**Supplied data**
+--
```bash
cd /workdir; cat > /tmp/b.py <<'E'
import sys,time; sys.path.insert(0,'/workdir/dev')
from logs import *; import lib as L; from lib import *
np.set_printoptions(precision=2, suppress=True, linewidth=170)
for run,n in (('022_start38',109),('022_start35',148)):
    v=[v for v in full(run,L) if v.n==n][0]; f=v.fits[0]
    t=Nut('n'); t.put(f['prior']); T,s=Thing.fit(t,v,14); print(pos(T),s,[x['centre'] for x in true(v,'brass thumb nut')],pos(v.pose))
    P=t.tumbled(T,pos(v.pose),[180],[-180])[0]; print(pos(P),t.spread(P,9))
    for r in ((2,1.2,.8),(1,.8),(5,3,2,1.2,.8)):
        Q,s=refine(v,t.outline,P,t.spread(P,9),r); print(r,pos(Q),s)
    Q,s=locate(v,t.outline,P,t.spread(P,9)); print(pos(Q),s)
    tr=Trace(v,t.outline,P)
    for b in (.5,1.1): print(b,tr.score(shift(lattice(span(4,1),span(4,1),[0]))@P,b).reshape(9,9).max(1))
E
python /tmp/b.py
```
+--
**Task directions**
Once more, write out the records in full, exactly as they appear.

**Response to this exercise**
```bash
cd /workdir; cat > /tmp/b.py <<'E'
import sys,time; sys.path.insert(0,'/workdir/dev')
from logs import *; import lib as L; from lib import *
np.set_printoptions(precision=2, suppress=True, linewidth=170)
for run,n in (('022_start38',109),('022_start35',148)):
    v=[v for v in full(run,L) if v.n==n][0]; f=v.fits[0]
    t=Nut('n'); t.put(f['prior']); T,s=Thing.fit(t,v,14); print(pos(T),s,[x['centre'] for x in true(v,'brass thumb nut')],pos(v.pose))
    P=t.tumbled(T,pos(v.pose),[180],[-180])[0]; print(pos(P),t.spread(P,9))
    for r in ((2,1.2,.8),(1,.8),(5,3,2,1.2,.8)):
        Q,s=refine(v,t.outline,P,t.spread(P,9),r); print(r,pos(Q),s)
    Q,s=locate(v,t.outline,P,t.spread(P,9)); print(pos(Q),s)
    tr=Trace(v,t.outline,P)
    for b in (.5,1.1): print(b,tr.score(shift(lattice(span(4,1),span(4,1),[0]))@P,b).reshape(9,9).max(1))
E
python /tmp/b.py
```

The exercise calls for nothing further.